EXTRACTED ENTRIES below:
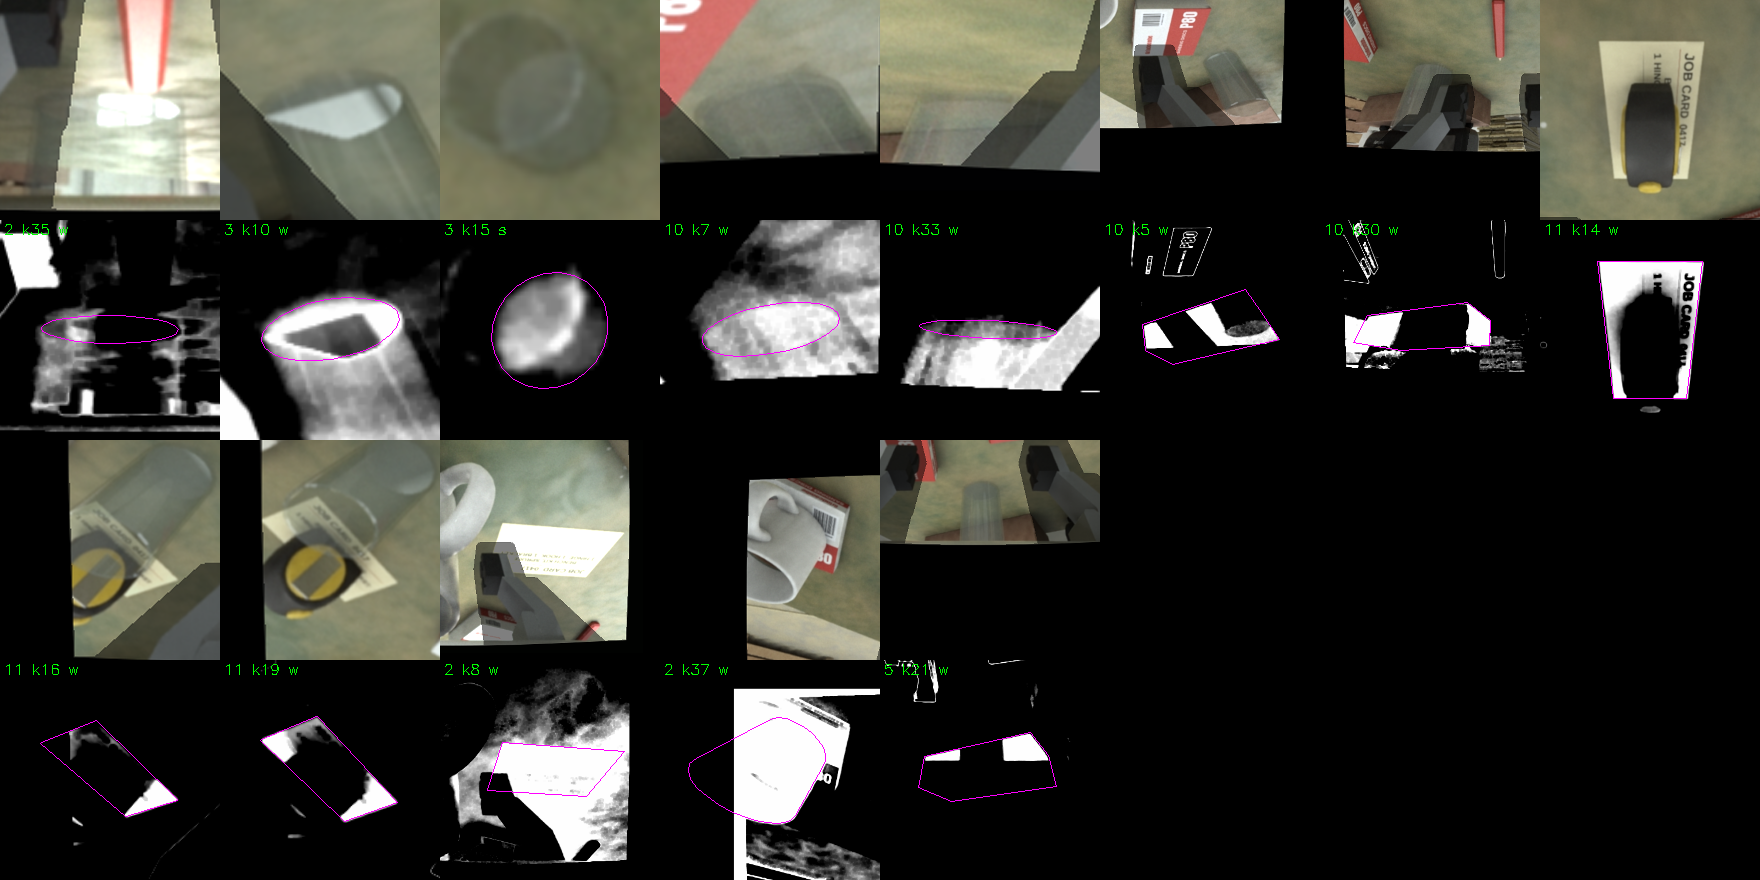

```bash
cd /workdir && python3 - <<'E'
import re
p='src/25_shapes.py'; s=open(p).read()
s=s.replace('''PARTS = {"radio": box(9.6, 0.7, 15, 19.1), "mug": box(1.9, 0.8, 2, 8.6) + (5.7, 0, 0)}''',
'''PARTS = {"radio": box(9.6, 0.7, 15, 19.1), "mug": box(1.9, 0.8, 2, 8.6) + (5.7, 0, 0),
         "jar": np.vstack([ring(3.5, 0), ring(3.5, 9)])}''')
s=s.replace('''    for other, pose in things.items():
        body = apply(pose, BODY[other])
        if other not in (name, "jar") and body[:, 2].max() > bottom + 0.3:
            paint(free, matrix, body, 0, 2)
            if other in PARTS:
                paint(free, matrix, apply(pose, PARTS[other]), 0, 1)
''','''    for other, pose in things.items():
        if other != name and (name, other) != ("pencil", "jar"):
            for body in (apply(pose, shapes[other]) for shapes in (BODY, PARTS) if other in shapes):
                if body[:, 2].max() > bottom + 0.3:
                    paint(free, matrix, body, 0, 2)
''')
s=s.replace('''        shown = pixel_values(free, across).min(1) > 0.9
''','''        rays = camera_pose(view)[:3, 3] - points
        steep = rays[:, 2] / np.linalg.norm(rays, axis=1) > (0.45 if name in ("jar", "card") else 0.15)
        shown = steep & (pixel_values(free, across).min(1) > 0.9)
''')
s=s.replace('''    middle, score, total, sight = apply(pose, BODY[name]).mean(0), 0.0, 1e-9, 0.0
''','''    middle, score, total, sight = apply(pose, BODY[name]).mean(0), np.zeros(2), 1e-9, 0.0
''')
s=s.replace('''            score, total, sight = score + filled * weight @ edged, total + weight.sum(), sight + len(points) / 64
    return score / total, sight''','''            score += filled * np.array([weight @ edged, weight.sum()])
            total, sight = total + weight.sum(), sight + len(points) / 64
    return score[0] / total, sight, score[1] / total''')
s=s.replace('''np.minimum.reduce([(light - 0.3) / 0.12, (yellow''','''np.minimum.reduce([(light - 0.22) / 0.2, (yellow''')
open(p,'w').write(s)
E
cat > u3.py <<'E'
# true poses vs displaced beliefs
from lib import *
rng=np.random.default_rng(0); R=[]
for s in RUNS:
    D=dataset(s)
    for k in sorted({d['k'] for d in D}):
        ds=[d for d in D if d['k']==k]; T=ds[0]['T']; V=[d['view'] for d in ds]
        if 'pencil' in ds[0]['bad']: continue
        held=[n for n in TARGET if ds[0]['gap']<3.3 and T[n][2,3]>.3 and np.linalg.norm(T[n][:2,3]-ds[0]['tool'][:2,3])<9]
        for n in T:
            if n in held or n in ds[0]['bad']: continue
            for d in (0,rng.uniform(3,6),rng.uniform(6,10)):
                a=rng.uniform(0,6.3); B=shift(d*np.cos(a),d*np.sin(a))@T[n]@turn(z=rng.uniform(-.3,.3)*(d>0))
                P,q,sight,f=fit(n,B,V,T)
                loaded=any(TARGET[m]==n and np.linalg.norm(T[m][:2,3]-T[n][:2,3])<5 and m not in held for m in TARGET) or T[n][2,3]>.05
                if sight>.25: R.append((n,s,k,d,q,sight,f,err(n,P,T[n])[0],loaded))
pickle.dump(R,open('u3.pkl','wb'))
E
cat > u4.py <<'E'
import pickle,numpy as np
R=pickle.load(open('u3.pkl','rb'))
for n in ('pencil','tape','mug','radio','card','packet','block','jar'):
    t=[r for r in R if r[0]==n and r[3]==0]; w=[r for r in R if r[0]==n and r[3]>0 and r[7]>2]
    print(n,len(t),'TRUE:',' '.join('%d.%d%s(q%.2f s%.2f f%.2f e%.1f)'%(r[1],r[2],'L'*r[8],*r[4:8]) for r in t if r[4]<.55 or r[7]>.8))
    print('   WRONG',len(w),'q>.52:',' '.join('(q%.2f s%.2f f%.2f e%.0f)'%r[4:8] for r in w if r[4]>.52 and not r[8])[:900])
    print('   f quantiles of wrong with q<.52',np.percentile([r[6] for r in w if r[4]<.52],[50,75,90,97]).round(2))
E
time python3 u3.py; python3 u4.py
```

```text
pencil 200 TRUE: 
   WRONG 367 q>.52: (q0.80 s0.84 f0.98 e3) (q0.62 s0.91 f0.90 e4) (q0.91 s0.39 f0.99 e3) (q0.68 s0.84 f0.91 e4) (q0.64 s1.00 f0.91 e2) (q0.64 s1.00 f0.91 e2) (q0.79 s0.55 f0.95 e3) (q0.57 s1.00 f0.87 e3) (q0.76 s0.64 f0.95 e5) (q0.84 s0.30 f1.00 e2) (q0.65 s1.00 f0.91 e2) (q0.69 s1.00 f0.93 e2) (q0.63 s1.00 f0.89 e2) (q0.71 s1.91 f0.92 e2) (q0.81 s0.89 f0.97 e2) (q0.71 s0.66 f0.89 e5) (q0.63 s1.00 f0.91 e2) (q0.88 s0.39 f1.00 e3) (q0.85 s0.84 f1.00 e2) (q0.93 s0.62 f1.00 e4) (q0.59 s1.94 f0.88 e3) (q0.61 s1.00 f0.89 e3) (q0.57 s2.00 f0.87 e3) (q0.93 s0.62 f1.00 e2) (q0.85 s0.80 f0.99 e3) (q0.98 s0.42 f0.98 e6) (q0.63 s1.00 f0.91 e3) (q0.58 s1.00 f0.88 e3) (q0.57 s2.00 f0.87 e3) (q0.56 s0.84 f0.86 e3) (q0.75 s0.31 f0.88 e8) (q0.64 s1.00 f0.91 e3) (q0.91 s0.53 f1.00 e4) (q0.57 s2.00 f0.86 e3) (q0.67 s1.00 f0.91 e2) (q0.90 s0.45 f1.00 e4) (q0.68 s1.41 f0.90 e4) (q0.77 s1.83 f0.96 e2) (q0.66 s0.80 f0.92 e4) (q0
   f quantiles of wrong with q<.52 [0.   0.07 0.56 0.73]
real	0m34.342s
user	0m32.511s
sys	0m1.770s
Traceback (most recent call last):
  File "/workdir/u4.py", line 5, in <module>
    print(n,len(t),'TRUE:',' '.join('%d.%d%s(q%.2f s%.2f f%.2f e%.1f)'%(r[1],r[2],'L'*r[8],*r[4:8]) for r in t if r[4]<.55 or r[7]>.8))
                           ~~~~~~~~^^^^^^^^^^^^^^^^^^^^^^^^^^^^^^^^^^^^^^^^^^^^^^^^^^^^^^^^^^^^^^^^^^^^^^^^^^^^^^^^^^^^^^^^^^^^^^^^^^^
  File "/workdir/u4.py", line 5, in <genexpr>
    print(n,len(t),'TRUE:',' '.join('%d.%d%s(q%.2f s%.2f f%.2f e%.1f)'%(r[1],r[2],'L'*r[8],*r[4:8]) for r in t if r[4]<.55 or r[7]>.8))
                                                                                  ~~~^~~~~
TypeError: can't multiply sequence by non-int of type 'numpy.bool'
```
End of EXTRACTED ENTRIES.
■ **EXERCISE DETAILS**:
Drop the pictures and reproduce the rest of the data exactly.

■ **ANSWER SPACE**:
```bash
cd /workdir && python3 - <<'E'
import re
p='src/25_shapes.py'; s=open(p).read()
s=s.replace('''PARTS = {"radio": box(9.6, 0.7, 15, 19.1), "mug": box(1.9, 0.8, 2, 8.6) + (5.7, 0, 0)}''',
'''PARTS = {"radio": box(9.6, 0.7, 15, 19.1), "mug": box(1.9, 0.8, 2, 8.6) + (5.7, 0, 0),
         "jar": np.vstack([ring(3.5, 0), ring(3.5, 9)])}''')
s=s.replace('''    for other, pose in things.items():
        body = apply(pose, BODY[other])
        if other not in (name, "jar") and body[:, 2].max() > bottom + 0.3:
            paint(free, matrix, body, 0, 2)
            if other in PARTS:
                paint(free, matrix, apply(pose, PARTS[other]), 0, 1)
''','''    for other, pose in things.items():
        if other != name and (name, other) != ("pencil", "jar"):
            for body in (apply(pose, shapes[other]) for shapes in (BODY, PARTS) if other in shapes):
                if body[:, 2].max() > bottom + 0.3:
                    paint(free, matrix, body, 0, 2)
''')
s=s.replace('''        shown = pixel_values(free, across).min(1) > 0.9
''','''        rays = camera_pose(view)[:3, 3] - points
        steep = rays[:, 2] / np.linalg.norm(rays, axis=1) > (0.45 if name in ("jar", "card") else 0.15)
        shown = steep & (pixel_values(free, across).min(1) > 0.9)
''')
s=s.replace('''    middle, score, total, sight = apply(pose, BODY[name]).mean(0), 0.0, 1e-9, 0.0
''','''    middle, score, total, sight = apply(pose, BODY[name]).mean(0), np.zeros(2), 1e-9, 0.0
''')
s=s.replace('''            score, total, sight = score + filled * weight @ edged, total + weight.sum(), sight + len(points) / 64
    return score / total, sight''','''            score += filled * np.array([weight @ edged, weight.sum()])
            total, sight = total + weight.sum(), sight + len(points) / 64
    return score[0] / total, sight, score[1] / total''')
s=s.replace('''np.minimum.reduce([(light - 0.3) / 0.12, (yellow''','''np.minimum.reduce([(light - 0.22) / 0.2, (yellow''')
open(p,'w').write(s)
E
cat > u3.py <<'E'
# true poses vs displaced beliefs
from lib import *
rng=np.random.default_rng(0); R=[]
for s in RUNS:
    D=dataset(s)
    for k in sorted({d['k'] for d in D}):
        ds=[d for d in D if d['k']==k]; T=ds[0]['T']; V=[d['view'] for d in ds]
        if 'pencil' in ds[0]['bad']: continue
        held=[n for n in TARGET if ds[0]['gap']<3.3 and T[n][2,3]>.3 and np.linalg.norm(T[n][:2,3]-ds[0]['tool'][:2,3])<9]
        for n in T:
            if n in held or n in ds[0]['bad']: continue
            for d in (0,rng.uniform(3,6),rng.uniform(6,10)):
                a=rng.uniform(0,6.3); B=shift(d*np.cos(a),d*np.sin(a))@T[n]@turn(z=rng.uniform(-.3,.3)*(d>0))
                P,q,sight,f=fit(n,B,V,T)
                loaded=any(TARGET[m]==n and np.linalg.norm(T[m][:2,3]-T[n][:2,3])<5 and m not in held for m in TARGET) or T[n][2,3]>.05
                if sight>.25: R.append((n,s,k,d,q,sight,f,err(n,P,T[n])[0],loaded))
pickle.dump(R,open('u3.pkl','wb'))
E
cat > u4.py <<'E'
import pickle,numpy as np
R=pickle.load(open('u3.pkl','rb'))
for n in ('pencil','tape','mug','radio','card','packet','block','jar'):
    t=[r for r in R if r[0]==n and r[3]==0]; w=[r for r in R if r[0]==n and r[3]>0 and r[7]>2]
    print(n,len(t),'TRUE:',' '.join('%d.%d%s(q%.2f s%.2f f%.2f e%.1f)'%(r[1],r[2],'L'*r[8],*r[4:8]) for r in t if r[4]<.55 or r[7]>.8))
    print('   WRONG',len(w),'q>.52:',' '.join('(q%.2f s%.2f f%.2f e%.0f)'%r[4:8] for r in w if r[4]>.52 and not r[8])[:900])
    print('   f quantiles of wrong with q<.52',np.percentile([r[6] for r in w if r[4]<.52],[50,75,90,97]).round(2))
E
time python3 u3.py; python3 u4.py
```

```text
pencil 200 TRUE: 
   WRONG 367 q>.52: (q0.80 s0.84 f0.98 e3) (q0.62 s0.91 f0.90 e4) (q0.91 s0.39 f0.99 e3) (q0.68 s0.84 f0.91 e4) (q0.64 s1.00 f0.91 e2) (q0.64 s1.00 f0.91 e2) (q0.79 s0.55 f0.95 e3) (q0.57 s1.00 f0.87 e3) (q0.76 s0.64 f0.95 e5) (q0.84 s0.30 f1.00 e2) (q0.65 s1.00 f0.91 e2) (q0.69 s1.00 f0.93 e2) (q0.63 s1.00 f0.89 e2) (q0.71 s1.91 f0.92 e2) (q0.81 s0.89 f0.97 e2) (q0.71 s0.66 f0.89 e5) (q0.63 s1.00 f0.91 e2) (q0.88 s0.39 f1.00 e3) (q0.85 s0.84 f1.00 e2) (q0.93 s0.62 f1.00 e4) (q0.59 s1.94 f0.88 e3) (q0.61 s1.00 f0.89 e3) (q0.57 s2.00 f0.87 e3) (q0.93 s0.62 f1.00 e2) (q0.85 s0.80 f0.99 e3) (q0.98 s0.42 f0.98 e6) (q0.63 s1.00 f0.91 e3) (q0.58 s1.00 f0.88 e3) (q0.57 s2.00 f0.87 e3) (q0.56 s0.84 f0.86 e3) (q0.75 s0.31 f0.88 e8) (q0.64 s1.00 f0.91 e3) (q0.91 s0.53 f1.00 e4) (q0.57 s2.00 f0.86 e3) (q0.67 s1.00 f0.91 e2) (q0.90 s0.45 f1.00 e4) (q0.68 s1.41 f0.90 e4) (q0.77 s1.83 f0.96 e2) (q0.66 s0.80 f0.92 e4) (q0
   f quantiles of wrong with q<.52 [0.   0.07 0.56 0.73]
real	0m34.342s
user	0m32.511s
sys	0m1.770s
Traceback (most recent call last):
  File "/workdir/u4.py", line 5, in <module>
    print(n,len(t),'TRUE:',' '.join('%d.%d%s(q%.2f s%.2f f%.2f e%.1f)'%(r[1],r[2],'L'*r[8],*r[4:8]) for r in t if r[4]<.55 or r[7]>.8))
                           ~~~~~~~~^^^^^^^^^^^^^^^^^^^^^^^^^^^^^^^^^^^^^^^^^^^^^^^^^^^^^^^^^^^^^^^^^^^^^^^^^^^^^^^^^^^^^^^^^^^^^^^^^^^
  File "/workdir/u4.py", line 5, in <genexpr>
    print(n,len(t),'TRUE:',' '.join('%d.%d%s(q%.2f s%.2f f%.2f e%.1f)'%(r[1],r[2],'L'*r[8],*r[4:8]) for r in t if r[4]<.55 or r[7]>.8))
                                                                                  ~~~^~~~~
TypeError: can't multiply sequence by non-int of type 'numpy.bool'
```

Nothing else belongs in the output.